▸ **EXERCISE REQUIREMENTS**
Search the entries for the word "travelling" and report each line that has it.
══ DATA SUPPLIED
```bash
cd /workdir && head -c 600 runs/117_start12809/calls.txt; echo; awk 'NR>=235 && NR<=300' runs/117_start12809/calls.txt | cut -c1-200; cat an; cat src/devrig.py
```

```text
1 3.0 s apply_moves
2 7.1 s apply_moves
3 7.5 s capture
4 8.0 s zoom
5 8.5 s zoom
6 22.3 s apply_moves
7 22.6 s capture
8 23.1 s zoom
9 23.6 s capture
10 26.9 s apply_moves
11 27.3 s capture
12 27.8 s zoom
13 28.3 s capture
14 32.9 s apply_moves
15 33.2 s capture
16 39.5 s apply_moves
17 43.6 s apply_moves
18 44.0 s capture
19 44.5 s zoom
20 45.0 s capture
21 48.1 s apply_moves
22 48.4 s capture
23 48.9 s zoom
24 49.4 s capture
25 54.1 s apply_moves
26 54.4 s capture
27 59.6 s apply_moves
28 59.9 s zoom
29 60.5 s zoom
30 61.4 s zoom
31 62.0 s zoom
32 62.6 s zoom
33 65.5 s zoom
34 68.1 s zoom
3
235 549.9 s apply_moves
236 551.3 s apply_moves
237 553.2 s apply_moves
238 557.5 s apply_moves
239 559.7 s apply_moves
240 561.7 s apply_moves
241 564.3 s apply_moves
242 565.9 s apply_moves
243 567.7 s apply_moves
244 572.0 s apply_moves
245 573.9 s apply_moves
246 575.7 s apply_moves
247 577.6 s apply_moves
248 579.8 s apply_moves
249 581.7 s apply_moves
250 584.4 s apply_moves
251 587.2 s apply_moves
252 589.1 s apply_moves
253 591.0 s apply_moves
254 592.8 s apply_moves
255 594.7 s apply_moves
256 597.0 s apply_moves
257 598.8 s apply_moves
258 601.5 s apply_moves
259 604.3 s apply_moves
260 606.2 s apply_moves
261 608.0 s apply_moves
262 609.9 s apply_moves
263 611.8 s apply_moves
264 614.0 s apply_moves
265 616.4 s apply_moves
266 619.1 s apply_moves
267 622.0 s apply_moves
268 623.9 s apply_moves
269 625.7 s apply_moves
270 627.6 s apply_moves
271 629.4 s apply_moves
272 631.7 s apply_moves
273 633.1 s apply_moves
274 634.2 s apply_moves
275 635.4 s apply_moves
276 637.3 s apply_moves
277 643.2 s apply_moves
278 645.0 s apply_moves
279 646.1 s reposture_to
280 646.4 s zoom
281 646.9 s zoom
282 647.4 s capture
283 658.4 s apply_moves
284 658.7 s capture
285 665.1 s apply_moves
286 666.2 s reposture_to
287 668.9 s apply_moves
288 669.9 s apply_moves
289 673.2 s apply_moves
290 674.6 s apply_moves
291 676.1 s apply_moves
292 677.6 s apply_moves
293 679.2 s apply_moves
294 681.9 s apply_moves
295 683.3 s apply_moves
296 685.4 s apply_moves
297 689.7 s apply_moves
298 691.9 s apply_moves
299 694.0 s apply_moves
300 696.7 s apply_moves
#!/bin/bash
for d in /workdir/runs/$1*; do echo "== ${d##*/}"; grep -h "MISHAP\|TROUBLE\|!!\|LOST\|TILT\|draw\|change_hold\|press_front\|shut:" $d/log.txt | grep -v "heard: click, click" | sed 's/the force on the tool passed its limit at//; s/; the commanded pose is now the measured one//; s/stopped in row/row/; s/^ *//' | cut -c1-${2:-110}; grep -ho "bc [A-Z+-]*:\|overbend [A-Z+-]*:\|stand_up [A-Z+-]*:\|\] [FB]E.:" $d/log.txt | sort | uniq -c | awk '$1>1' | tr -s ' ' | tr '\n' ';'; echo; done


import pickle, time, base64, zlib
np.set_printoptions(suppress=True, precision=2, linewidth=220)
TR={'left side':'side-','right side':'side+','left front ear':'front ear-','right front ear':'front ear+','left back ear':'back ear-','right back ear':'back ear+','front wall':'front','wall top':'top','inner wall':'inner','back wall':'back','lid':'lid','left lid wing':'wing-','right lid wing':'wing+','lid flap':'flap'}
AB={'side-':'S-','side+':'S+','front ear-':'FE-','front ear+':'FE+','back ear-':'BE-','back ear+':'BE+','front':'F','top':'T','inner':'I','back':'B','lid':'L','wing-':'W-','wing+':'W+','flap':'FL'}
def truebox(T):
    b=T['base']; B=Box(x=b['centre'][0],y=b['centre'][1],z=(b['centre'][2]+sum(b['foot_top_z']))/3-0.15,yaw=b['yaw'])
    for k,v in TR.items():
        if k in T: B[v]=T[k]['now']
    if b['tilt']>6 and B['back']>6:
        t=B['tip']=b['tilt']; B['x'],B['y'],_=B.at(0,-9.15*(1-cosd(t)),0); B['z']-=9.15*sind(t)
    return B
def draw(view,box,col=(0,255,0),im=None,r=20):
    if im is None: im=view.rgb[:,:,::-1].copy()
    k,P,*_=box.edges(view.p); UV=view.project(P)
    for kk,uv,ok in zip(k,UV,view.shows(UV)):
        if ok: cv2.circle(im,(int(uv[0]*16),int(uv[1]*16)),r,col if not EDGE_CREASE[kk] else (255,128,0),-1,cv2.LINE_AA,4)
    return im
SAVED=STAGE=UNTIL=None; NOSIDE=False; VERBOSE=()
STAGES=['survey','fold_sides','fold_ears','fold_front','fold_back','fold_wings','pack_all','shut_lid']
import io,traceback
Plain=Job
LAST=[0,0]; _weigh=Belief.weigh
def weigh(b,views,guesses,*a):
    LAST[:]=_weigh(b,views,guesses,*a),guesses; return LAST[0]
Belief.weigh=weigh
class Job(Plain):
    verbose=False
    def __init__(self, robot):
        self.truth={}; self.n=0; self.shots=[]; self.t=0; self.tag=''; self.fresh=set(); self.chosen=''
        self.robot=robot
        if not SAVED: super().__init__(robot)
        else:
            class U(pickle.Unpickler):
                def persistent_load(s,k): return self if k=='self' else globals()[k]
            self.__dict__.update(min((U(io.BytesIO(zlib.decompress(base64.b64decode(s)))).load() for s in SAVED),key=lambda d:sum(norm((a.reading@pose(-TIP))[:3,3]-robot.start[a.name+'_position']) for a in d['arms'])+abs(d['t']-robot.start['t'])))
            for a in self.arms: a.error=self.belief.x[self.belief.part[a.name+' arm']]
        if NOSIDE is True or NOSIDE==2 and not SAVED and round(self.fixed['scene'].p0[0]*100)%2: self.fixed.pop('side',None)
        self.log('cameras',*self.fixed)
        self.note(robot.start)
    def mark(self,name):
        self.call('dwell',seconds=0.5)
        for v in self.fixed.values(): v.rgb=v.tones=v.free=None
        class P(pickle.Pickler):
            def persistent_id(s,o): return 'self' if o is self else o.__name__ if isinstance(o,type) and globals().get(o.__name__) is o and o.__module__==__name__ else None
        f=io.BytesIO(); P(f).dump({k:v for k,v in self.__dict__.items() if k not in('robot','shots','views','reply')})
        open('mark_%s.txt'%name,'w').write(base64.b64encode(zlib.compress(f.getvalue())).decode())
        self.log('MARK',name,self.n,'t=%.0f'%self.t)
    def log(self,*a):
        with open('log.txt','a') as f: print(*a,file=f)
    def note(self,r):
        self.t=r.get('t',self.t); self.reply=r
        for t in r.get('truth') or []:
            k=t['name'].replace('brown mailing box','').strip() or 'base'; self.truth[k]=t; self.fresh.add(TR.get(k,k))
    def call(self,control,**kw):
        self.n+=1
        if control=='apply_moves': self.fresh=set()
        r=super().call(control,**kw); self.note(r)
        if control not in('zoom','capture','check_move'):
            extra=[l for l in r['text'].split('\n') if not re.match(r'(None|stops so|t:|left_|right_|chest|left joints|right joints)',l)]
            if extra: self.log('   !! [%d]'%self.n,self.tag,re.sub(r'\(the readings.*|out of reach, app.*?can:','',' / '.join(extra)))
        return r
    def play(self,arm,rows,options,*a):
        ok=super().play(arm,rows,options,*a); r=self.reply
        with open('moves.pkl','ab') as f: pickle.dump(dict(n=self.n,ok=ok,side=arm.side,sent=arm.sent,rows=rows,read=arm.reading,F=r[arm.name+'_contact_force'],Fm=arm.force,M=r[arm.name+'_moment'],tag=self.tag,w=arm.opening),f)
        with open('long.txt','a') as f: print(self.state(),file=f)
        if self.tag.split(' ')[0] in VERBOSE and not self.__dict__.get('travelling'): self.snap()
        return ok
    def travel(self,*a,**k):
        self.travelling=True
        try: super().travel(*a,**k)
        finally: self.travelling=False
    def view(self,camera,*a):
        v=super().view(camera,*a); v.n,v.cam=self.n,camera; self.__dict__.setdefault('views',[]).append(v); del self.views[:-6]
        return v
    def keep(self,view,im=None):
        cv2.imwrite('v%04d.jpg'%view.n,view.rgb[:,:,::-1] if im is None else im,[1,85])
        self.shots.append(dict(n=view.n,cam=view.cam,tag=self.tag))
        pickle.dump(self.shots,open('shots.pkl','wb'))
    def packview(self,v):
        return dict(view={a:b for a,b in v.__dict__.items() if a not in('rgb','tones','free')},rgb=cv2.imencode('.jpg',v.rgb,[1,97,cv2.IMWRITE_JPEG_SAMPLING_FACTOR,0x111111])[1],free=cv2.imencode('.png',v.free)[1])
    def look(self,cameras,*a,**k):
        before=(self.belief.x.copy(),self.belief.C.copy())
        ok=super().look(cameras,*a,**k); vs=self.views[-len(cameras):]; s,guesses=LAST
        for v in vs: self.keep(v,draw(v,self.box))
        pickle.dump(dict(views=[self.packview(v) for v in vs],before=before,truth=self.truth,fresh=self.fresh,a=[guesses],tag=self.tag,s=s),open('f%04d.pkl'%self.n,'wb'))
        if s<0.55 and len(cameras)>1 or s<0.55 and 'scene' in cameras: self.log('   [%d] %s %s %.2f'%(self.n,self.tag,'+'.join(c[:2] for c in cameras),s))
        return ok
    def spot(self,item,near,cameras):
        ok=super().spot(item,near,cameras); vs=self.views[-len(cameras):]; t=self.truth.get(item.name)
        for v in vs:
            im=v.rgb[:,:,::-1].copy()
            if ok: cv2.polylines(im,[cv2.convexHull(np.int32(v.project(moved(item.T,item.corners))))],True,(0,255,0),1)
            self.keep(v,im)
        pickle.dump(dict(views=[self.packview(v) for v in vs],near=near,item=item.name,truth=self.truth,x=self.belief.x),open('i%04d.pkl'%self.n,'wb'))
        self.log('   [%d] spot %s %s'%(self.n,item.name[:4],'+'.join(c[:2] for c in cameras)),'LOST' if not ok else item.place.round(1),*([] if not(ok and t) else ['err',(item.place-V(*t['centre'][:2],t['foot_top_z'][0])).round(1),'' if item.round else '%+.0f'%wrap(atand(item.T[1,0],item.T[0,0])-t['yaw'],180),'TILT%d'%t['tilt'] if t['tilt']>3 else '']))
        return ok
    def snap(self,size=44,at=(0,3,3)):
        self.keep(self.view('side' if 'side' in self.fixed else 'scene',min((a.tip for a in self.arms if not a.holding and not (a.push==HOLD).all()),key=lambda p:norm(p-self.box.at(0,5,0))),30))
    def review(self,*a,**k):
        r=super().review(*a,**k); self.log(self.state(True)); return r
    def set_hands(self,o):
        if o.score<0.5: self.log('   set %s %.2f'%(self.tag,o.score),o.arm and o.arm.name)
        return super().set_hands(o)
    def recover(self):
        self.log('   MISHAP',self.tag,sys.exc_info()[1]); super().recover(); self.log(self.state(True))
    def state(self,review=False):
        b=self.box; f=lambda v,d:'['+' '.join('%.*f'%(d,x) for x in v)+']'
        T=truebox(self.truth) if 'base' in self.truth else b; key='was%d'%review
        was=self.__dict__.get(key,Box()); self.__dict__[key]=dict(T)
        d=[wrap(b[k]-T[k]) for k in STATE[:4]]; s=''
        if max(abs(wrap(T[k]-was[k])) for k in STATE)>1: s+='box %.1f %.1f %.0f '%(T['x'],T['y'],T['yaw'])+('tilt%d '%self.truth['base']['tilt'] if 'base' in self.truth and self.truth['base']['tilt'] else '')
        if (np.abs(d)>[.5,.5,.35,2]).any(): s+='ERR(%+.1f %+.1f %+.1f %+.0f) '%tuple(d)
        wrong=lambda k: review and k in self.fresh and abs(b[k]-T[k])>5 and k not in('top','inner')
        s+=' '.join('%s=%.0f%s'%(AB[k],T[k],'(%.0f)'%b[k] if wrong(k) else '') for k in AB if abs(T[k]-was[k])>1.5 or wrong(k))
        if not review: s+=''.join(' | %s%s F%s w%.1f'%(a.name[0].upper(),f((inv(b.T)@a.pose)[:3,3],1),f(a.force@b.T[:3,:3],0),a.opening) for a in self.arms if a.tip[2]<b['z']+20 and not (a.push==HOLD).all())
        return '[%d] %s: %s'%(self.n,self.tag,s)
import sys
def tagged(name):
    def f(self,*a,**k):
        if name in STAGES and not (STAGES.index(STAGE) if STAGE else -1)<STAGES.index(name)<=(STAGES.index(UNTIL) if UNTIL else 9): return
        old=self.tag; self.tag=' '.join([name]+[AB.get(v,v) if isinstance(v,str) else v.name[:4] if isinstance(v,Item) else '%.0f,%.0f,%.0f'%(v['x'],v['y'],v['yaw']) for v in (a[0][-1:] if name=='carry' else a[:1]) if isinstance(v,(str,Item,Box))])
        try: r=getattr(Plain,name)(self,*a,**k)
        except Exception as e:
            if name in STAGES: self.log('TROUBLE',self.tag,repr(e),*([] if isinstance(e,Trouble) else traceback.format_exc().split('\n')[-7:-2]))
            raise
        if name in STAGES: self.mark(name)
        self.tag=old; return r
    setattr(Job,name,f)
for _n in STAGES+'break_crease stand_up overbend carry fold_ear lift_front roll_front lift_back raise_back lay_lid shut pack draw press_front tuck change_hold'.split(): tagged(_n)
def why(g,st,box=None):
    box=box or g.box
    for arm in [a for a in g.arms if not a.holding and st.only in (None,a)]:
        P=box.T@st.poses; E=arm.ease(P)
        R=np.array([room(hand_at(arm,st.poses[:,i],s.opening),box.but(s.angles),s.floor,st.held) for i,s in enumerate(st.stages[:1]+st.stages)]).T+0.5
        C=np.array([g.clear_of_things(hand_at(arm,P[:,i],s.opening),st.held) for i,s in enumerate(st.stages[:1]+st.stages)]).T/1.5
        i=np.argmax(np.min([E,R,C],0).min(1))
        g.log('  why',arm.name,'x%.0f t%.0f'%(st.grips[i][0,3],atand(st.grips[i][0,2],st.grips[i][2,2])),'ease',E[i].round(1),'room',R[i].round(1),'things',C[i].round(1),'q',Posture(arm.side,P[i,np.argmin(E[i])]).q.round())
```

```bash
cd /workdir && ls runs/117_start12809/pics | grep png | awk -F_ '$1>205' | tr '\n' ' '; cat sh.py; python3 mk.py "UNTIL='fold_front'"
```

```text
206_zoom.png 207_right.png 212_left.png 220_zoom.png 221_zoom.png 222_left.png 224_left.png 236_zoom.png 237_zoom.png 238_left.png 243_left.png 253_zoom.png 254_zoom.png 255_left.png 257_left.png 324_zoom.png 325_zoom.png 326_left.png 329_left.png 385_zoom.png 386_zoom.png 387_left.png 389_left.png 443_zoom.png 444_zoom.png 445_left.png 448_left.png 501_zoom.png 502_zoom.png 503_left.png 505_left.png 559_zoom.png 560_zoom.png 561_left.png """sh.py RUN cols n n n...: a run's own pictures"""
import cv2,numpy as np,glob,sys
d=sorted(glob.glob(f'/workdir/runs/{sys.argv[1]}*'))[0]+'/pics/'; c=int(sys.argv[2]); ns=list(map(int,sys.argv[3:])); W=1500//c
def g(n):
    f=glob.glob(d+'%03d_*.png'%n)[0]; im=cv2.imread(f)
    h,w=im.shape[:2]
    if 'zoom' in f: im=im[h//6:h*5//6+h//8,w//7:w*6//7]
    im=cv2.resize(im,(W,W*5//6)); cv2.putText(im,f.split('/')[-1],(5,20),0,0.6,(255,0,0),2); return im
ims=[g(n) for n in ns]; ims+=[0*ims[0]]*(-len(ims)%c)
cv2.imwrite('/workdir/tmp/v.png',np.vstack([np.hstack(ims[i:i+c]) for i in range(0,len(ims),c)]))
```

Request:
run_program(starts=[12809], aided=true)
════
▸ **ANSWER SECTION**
        if self.tag.split(' ')[0] in VERBOSE and not self.__dict__.get('travelling'): self.snap()
        self.travelling=True
        finally: self.travelling=False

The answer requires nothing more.